Bread and Roses, Too is a 2006 historical fiction novel by Katherine Paterson. It chronicles the eponymous “Bread and Roses” strike which erupted in 1912 in response to the gross underpayment of immigrant mill workers in the town of Lawrence, Massachusetts. The story is told from the perspective of two young children, Rosa Serruti and Jake Beale. Serruti struggles to balance school with her family life as the Serrutis labor intensively in the local clothing mill.
Ironically, they are unable to even afford the clothing they make. Beale, similarly, lives in extreme poverty, and escapes his abusive alcoholic father by running away from home and into homelessness. Serruti ends up caring for Beale as he struggles with his socioeconomic precarity. The novel received positive criticism for its vivid depiction of the impoverished conditions of the working class in the years before child labor laws were passed, and for its message about the excesses and inequities of modern capitalism.
The novel begins as a murmur of an impending revolt stirs in the town of Lawrence. Virtually all of the local mill workers have grievances about being underpaid. Having heard rumors of the violent consequences of workers’ revolts in the past, Serruti is wary of the dangers of a chaotic uprising. The protestors begin to create picket signs, and Serruti makes one that states, “We want bread, and roses, too.” Though the protest begins peacefully, it soon escalates into violence. The workers’ union decides to keep the children of the workers safe by sending them out of Massachusetts and into the care of families who sympathize with the plight of underpaid workers. These families have agreed to feed and house the kids.
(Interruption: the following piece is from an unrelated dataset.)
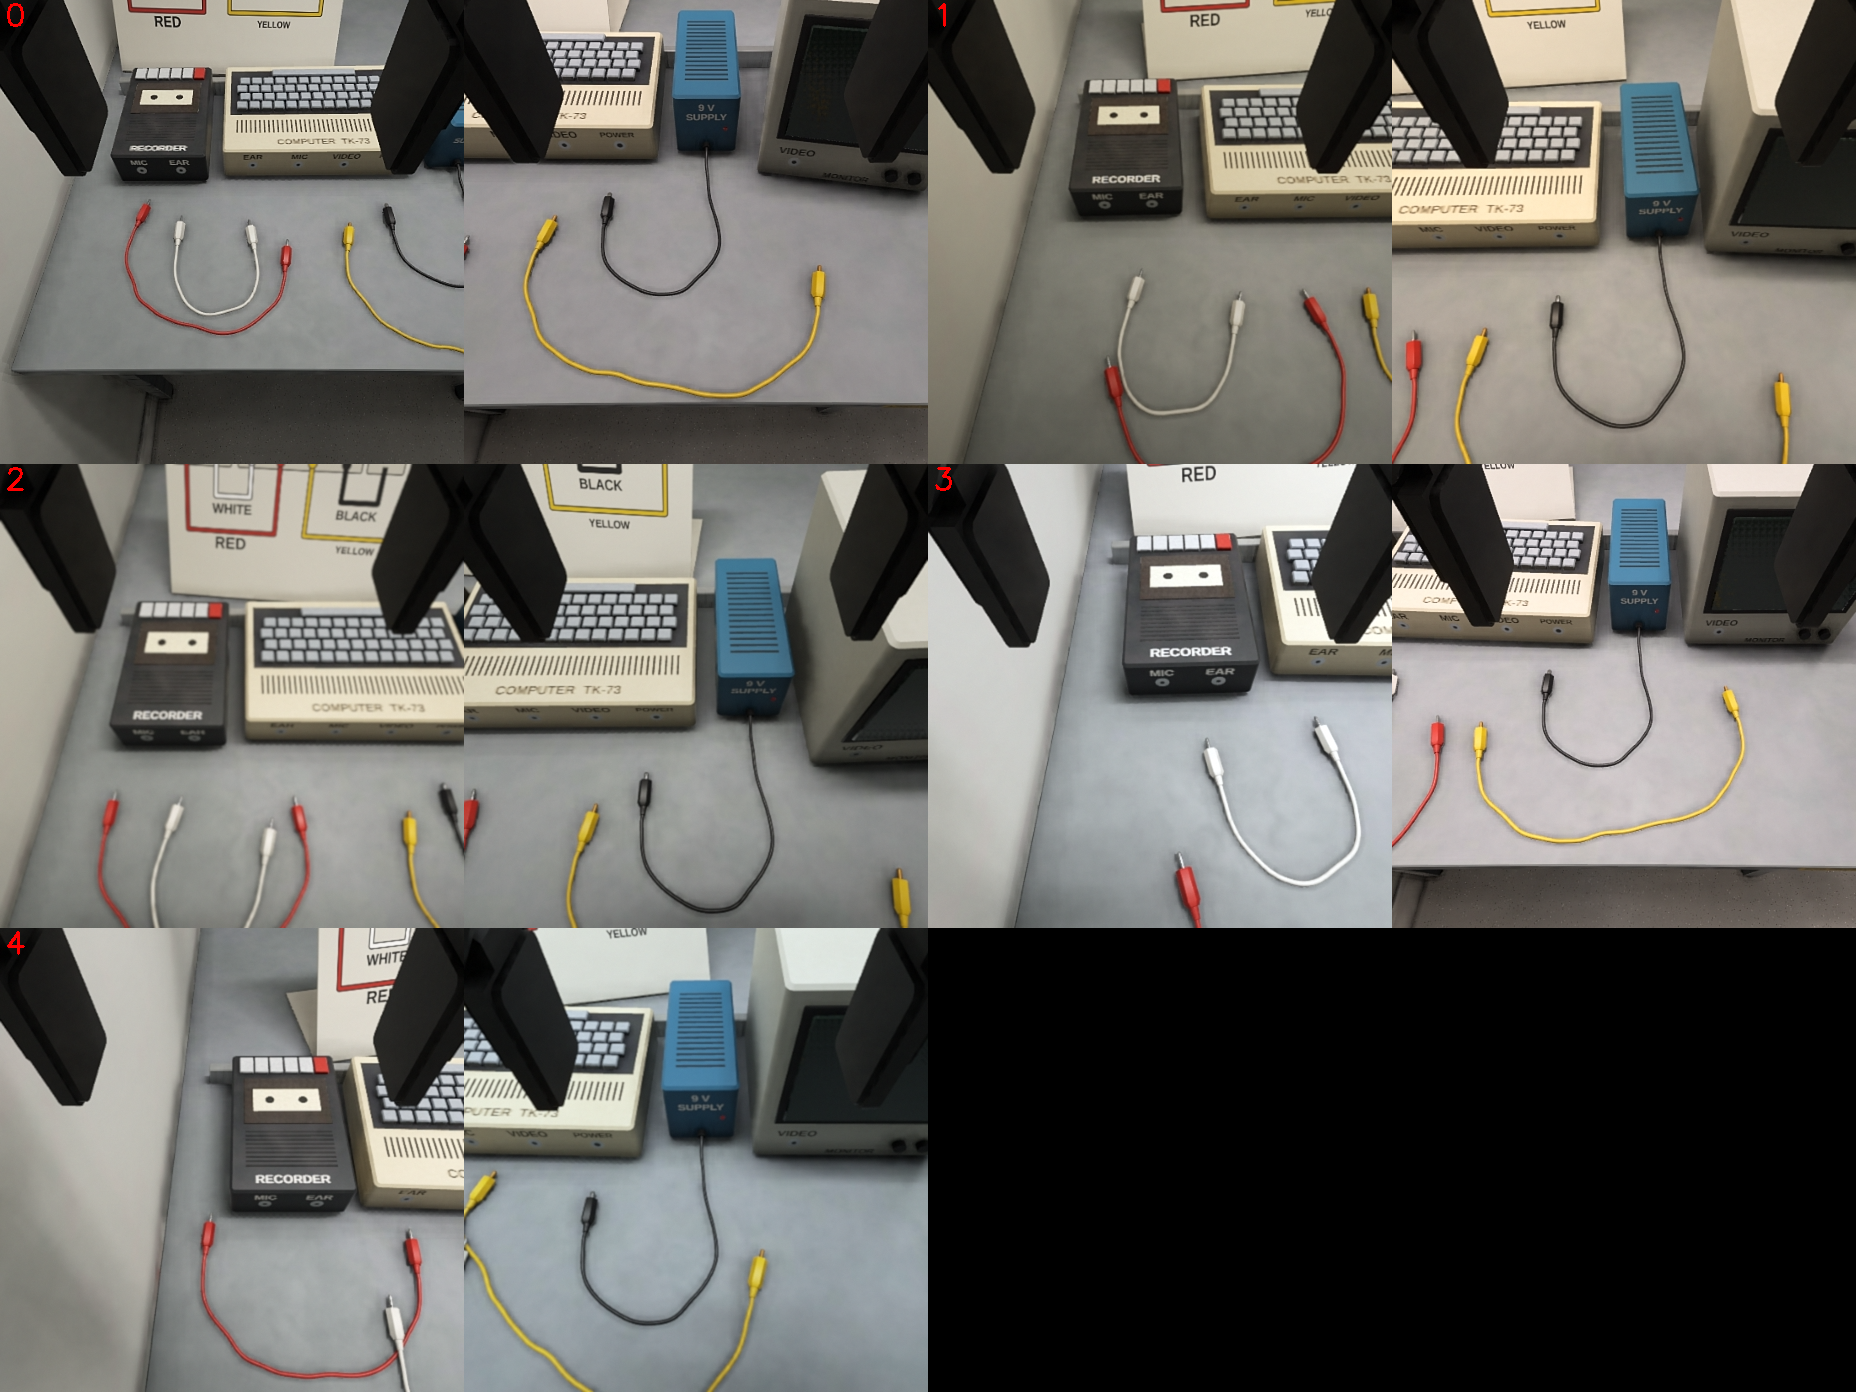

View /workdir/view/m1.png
Disillusioned and fearful about her future, Serruti rides a train to Vermont. On the train, she discovers Beale stowing away under a seat. She decides to pretend that they are siblings, ignorant of the fact that Beale has fled the city after allegedly killing his father.
Serruti and Beale’s meeting is serendipitous; soon, they become fast friends in their temporary home in Vermont. They successfully convince their host family that they are siblings, and learn about their trades as stonecutters. While Serruti intends to wait until she can return to her family, Beale dreams of running away to New York City and starting a new life. Meanwhile, the strike rages on. Partly due to women’s prominence in the clothing manufacturing business, the “Bread and Roses” strike is the first of its kind led completely by women. Many of these women are first generation immigrants, and raise grievances against their employers that they were aggressively baited and promised high-paying jobs, only for the factories to renege on their claims as soon as they landed in the country. The strike is thousands strong, and includes representation from 25 different countries. A key organizer is Bill Haywood, a Marxist social justice advocate who helps educate and galvanize the workers to demand equitable pay and labor rights.
Beale and Serruti represent distinctly different attitudes towards the means and ends of labor revolt. Ultimately, Beale conceives of the Bread and Roses strike as a force that will propel him into a different life. Serruti, on the other hand, is ambivalent about the utility of organized revolt. She feels that it has alienated her from her family and friends, and is excited to return home at the end of the novel.
Bread and Roses, Too illustrates these starkly different views, suggesting that the lives of children are inextricable from issues of politics and power relationships in the modern era.